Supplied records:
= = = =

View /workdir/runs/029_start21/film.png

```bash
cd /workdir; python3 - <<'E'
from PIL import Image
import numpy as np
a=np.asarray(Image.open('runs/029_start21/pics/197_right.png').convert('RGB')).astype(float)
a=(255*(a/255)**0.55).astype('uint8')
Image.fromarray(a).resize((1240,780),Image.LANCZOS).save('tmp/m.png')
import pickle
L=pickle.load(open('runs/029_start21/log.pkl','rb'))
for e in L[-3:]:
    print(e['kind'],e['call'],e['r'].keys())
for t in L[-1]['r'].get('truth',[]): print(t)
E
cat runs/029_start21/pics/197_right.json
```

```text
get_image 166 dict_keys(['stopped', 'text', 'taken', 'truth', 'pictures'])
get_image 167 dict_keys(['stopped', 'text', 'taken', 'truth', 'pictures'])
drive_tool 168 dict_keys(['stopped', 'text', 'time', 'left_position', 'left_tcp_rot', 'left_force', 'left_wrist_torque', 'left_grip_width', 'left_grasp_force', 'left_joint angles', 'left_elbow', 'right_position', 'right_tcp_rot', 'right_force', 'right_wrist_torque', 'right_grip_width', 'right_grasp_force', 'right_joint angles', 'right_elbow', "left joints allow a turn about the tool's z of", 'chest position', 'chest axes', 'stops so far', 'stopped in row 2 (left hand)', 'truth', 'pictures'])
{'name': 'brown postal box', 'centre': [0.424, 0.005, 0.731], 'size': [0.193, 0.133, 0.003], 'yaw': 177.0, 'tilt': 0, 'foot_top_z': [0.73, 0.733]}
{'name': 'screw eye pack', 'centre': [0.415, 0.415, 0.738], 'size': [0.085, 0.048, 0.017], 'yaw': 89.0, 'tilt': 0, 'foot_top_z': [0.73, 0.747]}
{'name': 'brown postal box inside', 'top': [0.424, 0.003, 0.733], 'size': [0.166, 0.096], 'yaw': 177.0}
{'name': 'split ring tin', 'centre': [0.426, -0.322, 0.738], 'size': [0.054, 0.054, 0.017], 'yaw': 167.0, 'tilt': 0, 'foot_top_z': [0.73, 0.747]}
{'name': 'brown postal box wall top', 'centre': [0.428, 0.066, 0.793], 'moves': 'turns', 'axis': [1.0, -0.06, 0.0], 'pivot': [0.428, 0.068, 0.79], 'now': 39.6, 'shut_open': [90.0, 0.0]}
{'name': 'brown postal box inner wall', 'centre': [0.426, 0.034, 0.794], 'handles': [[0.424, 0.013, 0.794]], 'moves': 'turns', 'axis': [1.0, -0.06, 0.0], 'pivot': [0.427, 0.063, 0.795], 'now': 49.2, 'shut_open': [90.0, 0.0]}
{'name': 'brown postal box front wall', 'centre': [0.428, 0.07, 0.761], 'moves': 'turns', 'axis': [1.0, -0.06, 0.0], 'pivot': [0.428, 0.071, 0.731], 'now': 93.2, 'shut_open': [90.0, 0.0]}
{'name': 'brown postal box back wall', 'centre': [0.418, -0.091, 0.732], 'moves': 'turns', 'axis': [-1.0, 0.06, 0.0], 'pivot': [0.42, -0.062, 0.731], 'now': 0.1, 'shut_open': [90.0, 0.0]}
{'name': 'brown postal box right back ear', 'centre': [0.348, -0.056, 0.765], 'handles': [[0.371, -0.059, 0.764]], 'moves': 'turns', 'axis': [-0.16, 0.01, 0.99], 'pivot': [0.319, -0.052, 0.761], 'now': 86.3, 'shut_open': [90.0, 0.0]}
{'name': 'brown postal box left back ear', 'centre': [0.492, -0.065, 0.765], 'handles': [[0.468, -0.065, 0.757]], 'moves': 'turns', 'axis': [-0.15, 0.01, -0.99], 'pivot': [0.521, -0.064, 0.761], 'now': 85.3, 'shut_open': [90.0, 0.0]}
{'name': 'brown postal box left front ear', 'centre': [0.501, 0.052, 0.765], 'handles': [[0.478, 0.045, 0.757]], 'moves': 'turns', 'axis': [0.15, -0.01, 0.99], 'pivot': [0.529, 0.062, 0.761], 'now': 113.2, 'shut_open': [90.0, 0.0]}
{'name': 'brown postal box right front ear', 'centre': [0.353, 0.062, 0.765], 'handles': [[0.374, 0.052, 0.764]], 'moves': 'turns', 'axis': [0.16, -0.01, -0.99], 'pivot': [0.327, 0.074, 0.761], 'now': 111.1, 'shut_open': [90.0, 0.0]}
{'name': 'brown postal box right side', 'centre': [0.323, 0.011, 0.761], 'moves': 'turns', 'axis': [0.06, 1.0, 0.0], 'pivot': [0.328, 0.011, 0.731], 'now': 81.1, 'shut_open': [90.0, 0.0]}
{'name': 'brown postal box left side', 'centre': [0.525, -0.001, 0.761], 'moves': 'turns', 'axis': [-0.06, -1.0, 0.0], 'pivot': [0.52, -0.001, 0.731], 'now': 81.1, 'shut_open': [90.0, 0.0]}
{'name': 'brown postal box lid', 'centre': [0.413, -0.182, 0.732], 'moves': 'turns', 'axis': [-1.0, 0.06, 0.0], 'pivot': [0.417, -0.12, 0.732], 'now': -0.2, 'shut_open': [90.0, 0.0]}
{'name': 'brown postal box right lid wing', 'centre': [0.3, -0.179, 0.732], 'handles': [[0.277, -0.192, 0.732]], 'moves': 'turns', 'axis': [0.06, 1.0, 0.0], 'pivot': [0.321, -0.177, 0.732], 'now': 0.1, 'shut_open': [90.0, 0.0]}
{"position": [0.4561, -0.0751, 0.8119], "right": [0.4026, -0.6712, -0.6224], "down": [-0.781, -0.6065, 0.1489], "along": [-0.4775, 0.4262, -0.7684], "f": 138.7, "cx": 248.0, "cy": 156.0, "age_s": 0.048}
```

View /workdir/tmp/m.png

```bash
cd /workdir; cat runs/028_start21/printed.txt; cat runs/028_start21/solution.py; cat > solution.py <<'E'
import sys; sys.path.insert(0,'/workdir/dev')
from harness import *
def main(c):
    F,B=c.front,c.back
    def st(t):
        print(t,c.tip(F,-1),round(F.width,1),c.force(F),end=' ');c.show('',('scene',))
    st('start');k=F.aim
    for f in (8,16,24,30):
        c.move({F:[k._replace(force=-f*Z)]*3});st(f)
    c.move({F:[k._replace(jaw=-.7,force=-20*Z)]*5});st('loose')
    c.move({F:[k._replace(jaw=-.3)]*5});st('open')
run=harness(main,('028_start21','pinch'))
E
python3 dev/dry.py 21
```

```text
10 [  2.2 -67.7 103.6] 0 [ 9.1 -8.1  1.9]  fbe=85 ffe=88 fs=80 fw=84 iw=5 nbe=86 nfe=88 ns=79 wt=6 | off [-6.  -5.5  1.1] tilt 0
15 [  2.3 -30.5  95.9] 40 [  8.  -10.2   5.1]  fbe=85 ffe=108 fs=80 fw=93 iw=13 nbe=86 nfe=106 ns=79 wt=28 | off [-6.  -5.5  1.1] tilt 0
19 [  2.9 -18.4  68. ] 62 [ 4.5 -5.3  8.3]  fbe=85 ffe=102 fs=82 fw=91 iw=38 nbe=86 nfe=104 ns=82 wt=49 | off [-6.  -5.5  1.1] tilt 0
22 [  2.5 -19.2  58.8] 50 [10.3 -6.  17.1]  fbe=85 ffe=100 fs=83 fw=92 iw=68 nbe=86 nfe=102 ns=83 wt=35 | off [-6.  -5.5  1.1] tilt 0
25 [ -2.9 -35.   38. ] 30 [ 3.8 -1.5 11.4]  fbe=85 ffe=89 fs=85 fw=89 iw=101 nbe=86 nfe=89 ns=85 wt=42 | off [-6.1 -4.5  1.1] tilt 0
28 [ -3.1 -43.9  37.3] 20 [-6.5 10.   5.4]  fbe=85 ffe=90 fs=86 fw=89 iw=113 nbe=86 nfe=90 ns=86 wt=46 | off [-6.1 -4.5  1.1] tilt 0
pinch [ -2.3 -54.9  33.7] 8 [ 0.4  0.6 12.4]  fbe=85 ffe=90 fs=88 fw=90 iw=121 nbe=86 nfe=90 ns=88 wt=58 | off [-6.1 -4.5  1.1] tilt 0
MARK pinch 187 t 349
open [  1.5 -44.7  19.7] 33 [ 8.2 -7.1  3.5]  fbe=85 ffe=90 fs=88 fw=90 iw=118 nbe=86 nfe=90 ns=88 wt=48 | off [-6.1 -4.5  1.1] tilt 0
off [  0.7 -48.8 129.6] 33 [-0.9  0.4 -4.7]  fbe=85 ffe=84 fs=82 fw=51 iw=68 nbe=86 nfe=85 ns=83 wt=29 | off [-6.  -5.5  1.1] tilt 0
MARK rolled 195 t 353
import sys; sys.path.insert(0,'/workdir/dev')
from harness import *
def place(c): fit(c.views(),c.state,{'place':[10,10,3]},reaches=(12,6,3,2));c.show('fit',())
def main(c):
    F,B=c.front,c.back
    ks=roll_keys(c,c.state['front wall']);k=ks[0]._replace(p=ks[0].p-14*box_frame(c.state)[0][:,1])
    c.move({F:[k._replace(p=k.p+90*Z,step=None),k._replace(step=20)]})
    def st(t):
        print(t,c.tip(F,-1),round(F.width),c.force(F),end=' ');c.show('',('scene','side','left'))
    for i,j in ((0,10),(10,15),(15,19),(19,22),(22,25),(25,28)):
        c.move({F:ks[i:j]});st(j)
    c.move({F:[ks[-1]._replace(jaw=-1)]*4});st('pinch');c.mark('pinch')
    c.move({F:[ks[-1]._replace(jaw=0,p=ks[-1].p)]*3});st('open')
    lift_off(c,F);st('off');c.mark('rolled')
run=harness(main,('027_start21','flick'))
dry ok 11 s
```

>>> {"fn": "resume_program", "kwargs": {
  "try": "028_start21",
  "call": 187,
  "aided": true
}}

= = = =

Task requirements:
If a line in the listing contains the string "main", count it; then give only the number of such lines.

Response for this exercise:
4